Au-delà du milieu artistique
Selon Hugo Latulippe, les artistes sont particulièrement sensibles aux enjeux environnementaux, et plusieurs ressentent le besoin de jouer un rôle par rapport aux réalités écologiques de notre époque. Le cinéaste souligne toutefois qu’il « ne faut pas faire reposer cette responsabilité sur les artistes ». Il rappelle que ceux-ci sont déjà affectés par le sous-financement, comme la réduction des budgets et l’absence d’indexation, c’est-à-dire que ces montants n’évoluent pas en fonction de l’augmentation des coûts.
La carboneutralité ajoute aussi des coûts supplémentaires à la production de l’artiste. M. Latulippe opte pour que le « problème » soit évalué « du point de vue structurel du financement des institutions [culturelles] » plutôt qu’en mettant la pression sur l’artiste.
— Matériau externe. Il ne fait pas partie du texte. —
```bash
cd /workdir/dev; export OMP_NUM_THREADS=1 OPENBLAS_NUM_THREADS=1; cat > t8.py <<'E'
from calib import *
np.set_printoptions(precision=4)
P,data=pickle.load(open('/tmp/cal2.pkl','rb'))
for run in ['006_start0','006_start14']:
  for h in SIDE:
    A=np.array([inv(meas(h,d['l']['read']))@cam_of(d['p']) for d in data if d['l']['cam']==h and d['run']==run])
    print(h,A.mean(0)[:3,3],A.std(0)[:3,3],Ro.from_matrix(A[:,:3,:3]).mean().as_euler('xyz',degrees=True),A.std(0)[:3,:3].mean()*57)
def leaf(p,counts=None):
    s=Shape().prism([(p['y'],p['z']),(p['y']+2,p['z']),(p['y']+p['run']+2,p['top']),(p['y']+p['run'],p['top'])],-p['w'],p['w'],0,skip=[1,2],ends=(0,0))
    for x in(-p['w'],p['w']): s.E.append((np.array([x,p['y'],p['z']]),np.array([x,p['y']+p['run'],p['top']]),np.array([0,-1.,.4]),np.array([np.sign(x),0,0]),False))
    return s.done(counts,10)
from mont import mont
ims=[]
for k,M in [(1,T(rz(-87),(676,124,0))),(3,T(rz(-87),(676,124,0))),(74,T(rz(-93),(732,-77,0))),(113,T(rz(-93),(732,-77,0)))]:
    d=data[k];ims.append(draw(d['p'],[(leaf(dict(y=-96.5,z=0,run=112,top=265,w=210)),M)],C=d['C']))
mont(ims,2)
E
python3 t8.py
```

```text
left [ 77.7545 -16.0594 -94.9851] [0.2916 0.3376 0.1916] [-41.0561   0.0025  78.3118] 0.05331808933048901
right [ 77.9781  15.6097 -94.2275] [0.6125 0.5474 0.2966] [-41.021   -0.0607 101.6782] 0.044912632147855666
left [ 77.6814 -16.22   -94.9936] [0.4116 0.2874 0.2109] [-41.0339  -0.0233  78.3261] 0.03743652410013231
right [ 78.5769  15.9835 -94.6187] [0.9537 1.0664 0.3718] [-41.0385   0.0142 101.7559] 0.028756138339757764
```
Selon lui, un meilleur financement serait nécessaire pour donner envie aux artistes de faire davantage de productions carboneutres.
Si l’artiste doit reconnaître son rôle dans la chaîne de production, Gisèle Trudel croit que l’on doit « sortir de l’approche moralisante ». La professeure estime qu’aucune pratique artistique n’est exempte d’un impact écologique nuisible. Il ne doit pas y avoir de règle ni d’unique façon de faire les choses, soutient-elle. Cette réalité n’est toutefois pas unique à l’artiste, nuance la professeure, puisque « l’artiste est aussi un citoyen ».
La professeure rappelle que plusieurs secteurs sont beaucoup plus nuisibles à l’environnement. Selon elle, la solution quant aux enjeux climatiques se trouve par un « enchevêtrement entre plusieurs acteurs » dont le rôle initial devrait revenir au gouvernement.